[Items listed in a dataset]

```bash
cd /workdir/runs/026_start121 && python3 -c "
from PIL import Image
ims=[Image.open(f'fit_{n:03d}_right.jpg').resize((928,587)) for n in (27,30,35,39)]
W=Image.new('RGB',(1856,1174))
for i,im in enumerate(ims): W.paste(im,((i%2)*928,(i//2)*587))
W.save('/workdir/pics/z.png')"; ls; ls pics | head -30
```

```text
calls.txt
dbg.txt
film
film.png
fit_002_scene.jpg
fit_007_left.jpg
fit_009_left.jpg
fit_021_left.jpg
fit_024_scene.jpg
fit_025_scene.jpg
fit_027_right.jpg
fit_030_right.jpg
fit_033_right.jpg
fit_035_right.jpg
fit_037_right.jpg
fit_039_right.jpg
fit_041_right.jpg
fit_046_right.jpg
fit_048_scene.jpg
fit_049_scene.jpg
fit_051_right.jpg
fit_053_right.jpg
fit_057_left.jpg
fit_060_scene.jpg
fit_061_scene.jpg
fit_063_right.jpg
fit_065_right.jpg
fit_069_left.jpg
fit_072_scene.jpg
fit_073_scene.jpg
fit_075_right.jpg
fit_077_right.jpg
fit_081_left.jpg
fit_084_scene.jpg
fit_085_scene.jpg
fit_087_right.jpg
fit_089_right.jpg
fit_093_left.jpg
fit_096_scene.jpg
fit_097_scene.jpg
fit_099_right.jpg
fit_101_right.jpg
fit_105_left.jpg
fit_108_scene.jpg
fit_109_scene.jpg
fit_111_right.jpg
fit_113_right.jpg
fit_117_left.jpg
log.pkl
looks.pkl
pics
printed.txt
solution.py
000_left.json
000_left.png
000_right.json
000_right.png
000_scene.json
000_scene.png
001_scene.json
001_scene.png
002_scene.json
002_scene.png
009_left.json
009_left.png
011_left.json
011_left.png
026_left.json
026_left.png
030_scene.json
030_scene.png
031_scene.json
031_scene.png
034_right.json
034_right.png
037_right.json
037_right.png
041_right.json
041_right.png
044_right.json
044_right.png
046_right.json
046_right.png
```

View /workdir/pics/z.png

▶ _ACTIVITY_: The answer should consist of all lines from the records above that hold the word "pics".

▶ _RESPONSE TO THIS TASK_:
W.save('/workdir/pics/z.png')"; ls; ls pics | head -30
pics
View /workdir/pics/z.png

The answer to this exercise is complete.